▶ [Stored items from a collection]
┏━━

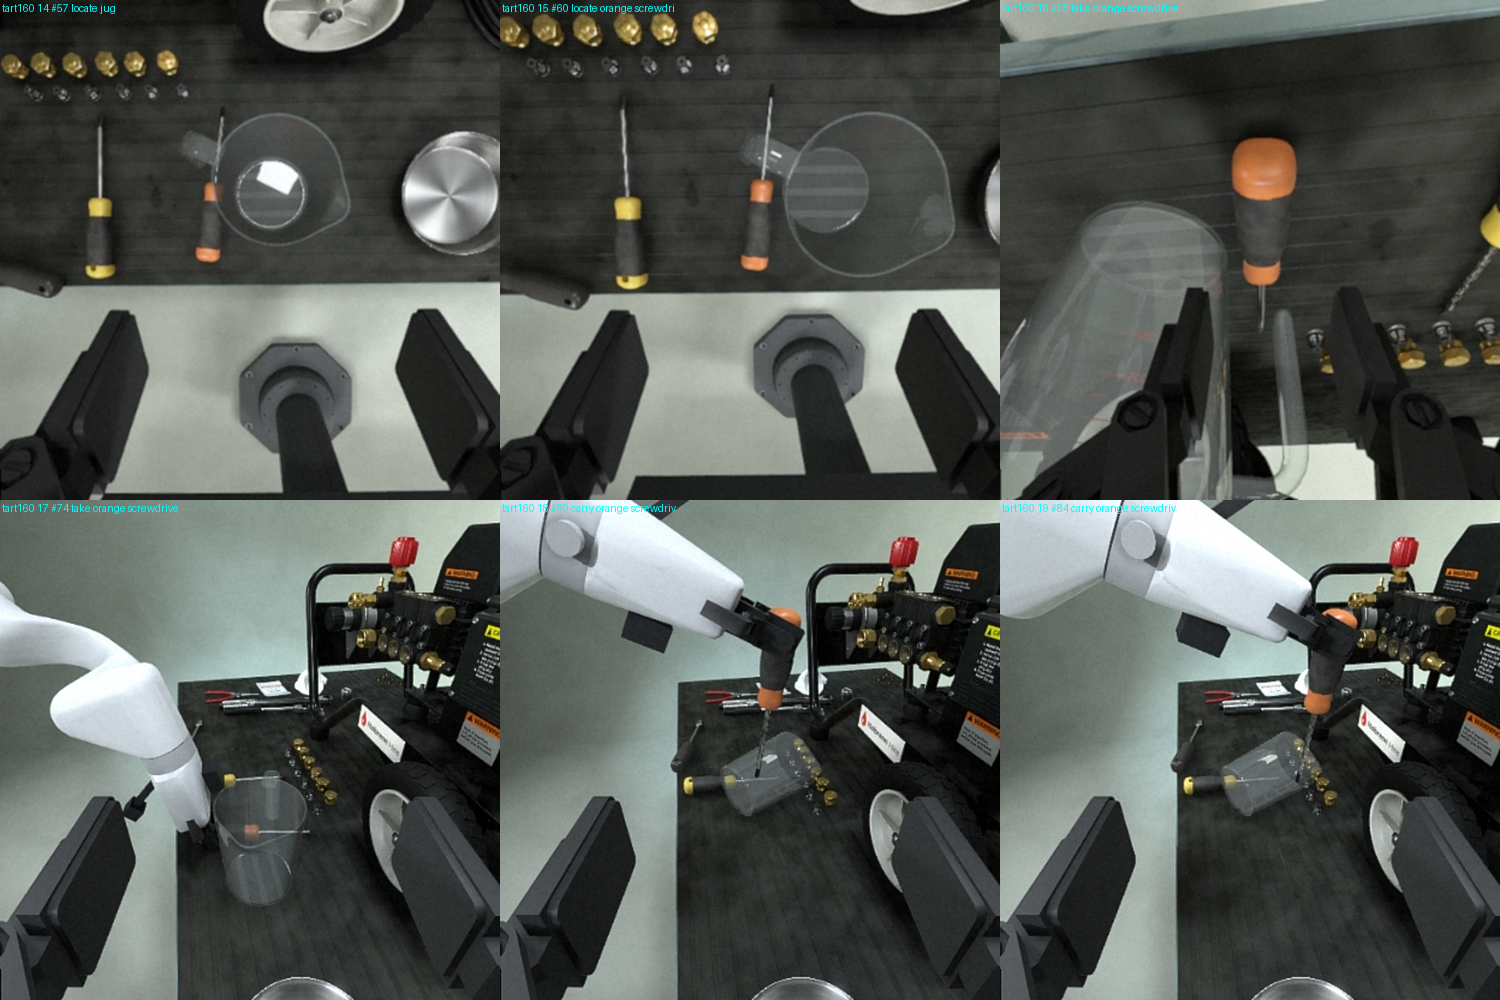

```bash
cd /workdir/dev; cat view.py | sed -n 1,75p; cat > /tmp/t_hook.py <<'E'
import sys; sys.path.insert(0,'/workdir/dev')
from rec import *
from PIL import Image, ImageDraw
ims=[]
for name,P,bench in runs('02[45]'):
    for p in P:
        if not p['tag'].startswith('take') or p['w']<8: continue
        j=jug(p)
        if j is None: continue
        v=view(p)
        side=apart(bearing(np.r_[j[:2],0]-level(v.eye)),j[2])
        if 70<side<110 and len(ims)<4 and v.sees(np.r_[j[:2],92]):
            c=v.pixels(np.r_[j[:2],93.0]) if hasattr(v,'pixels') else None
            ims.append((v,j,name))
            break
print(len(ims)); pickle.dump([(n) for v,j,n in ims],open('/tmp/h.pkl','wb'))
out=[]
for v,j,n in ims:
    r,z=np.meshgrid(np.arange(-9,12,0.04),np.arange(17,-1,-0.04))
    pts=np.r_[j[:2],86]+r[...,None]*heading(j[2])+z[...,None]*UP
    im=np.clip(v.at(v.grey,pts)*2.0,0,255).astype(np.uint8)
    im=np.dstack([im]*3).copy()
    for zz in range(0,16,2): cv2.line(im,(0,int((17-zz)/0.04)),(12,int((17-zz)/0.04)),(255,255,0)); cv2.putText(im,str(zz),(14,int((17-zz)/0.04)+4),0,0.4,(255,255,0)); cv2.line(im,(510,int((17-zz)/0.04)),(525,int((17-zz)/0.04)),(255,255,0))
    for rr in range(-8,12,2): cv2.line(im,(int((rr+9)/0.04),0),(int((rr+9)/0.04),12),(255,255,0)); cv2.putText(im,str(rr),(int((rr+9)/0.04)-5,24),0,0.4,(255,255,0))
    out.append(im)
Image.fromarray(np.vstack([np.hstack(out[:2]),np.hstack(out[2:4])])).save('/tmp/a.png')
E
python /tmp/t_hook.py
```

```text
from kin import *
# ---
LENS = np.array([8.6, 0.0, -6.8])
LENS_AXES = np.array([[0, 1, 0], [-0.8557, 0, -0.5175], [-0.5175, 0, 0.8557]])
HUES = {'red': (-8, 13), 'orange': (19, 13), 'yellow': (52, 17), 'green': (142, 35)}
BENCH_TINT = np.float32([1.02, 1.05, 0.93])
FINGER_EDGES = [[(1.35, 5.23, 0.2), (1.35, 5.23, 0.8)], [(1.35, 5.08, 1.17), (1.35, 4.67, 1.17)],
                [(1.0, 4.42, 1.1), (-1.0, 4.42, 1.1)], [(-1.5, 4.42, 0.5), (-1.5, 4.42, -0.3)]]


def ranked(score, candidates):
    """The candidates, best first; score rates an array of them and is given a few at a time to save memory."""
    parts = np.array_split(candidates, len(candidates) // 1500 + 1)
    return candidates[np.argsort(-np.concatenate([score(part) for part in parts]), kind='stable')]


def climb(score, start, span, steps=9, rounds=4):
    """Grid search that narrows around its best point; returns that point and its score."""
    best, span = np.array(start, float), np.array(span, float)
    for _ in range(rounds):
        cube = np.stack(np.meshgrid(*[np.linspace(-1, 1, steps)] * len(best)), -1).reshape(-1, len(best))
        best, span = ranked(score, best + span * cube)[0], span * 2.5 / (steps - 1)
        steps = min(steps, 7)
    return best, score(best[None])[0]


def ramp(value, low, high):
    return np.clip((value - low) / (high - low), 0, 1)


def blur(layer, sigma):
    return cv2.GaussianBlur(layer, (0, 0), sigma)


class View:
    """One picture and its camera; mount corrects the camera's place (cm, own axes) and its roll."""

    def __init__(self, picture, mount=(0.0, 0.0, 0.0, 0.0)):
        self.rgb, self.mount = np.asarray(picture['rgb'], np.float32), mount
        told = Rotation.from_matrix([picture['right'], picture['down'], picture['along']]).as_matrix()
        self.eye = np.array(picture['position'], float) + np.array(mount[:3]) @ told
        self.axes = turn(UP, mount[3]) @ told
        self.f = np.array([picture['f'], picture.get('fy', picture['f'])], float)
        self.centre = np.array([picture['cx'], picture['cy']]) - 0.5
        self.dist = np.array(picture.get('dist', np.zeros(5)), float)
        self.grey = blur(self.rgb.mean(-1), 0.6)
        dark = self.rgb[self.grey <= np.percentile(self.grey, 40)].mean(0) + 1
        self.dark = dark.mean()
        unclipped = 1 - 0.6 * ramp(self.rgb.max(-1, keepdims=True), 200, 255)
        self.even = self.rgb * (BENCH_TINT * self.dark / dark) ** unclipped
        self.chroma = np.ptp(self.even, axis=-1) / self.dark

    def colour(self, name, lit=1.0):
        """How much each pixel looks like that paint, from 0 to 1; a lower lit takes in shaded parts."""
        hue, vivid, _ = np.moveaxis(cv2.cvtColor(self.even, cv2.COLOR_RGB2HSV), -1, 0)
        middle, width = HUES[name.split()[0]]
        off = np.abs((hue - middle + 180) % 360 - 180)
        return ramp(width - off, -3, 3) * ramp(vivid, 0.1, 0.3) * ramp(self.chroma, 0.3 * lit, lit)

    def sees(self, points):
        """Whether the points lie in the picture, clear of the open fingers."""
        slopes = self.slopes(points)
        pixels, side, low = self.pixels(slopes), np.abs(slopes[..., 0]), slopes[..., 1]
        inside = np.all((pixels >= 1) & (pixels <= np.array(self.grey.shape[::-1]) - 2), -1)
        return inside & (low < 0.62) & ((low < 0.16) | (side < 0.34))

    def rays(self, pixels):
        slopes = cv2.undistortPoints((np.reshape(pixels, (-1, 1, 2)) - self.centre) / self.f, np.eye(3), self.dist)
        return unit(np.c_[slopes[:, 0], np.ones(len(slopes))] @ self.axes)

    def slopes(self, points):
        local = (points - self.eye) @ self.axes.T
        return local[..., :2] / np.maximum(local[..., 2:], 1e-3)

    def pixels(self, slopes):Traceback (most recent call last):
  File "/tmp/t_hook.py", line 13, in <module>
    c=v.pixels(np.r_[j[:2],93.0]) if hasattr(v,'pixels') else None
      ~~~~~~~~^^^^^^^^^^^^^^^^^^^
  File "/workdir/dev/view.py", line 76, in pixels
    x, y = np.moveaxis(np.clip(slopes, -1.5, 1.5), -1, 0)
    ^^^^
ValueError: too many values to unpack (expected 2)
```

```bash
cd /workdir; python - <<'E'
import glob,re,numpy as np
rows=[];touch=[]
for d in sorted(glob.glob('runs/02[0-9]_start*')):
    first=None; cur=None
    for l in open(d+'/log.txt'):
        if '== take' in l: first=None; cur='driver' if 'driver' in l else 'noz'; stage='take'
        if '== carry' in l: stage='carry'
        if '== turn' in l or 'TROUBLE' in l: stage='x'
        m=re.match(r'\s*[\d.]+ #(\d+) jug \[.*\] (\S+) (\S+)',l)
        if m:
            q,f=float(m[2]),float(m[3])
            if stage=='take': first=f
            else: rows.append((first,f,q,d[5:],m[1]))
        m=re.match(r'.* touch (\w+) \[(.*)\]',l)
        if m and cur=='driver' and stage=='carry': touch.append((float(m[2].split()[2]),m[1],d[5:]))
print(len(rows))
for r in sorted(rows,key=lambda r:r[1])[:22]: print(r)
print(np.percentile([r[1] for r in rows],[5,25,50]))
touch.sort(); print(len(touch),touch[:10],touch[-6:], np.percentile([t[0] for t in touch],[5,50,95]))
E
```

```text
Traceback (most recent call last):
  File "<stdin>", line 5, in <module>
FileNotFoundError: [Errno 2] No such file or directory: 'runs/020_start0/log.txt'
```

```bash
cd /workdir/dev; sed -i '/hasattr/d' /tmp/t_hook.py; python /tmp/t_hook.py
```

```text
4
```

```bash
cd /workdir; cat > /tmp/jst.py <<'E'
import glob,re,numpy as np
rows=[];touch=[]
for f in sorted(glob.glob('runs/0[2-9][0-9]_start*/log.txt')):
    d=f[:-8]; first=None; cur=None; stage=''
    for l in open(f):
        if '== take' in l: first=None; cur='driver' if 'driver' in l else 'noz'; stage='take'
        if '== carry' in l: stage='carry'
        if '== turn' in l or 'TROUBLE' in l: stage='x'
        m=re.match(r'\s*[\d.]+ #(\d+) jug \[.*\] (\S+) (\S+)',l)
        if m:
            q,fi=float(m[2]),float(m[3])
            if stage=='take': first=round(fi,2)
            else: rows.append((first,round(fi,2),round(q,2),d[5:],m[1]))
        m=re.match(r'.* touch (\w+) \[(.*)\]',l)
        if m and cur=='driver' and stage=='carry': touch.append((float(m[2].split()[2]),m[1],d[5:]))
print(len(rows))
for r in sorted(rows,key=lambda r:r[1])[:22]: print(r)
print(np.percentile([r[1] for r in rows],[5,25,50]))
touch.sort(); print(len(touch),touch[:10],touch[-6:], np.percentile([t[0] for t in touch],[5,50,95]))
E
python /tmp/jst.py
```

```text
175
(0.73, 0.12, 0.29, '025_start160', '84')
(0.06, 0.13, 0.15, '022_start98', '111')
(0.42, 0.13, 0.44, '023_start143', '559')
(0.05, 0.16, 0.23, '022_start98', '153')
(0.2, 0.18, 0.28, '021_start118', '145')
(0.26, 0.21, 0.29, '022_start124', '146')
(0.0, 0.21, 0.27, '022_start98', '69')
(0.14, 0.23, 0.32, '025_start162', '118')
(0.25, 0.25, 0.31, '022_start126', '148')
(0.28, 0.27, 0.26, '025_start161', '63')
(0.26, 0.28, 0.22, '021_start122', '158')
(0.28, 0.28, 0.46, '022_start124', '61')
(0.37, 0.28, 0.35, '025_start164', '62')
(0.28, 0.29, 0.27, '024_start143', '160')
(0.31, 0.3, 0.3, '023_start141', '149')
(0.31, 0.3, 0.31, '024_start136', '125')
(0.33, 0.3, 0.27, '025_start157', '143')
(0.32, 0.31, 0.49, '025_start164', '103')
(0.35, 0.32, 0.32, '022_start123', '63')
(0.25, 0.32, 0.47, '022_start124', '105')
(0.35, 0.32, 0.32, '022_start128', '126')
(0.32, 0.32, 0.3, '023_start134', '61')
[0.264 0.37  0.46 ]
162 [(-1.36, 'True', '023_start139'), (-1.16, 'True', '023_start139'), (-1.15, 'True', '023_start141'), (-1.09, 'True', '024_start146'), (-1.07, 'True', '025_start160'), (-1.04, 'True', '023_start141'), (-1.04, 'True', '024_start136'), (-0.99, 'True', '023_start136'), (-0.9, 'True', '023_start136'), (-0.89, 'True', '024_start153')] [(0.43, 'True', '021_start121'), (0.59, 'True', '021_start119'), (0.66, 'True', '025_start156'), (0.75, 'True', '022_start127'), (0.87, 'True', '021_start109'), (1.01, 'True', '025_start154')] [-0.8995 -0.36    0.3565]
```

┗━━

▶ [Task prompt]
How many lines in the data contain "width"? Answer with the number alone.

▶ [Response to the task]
2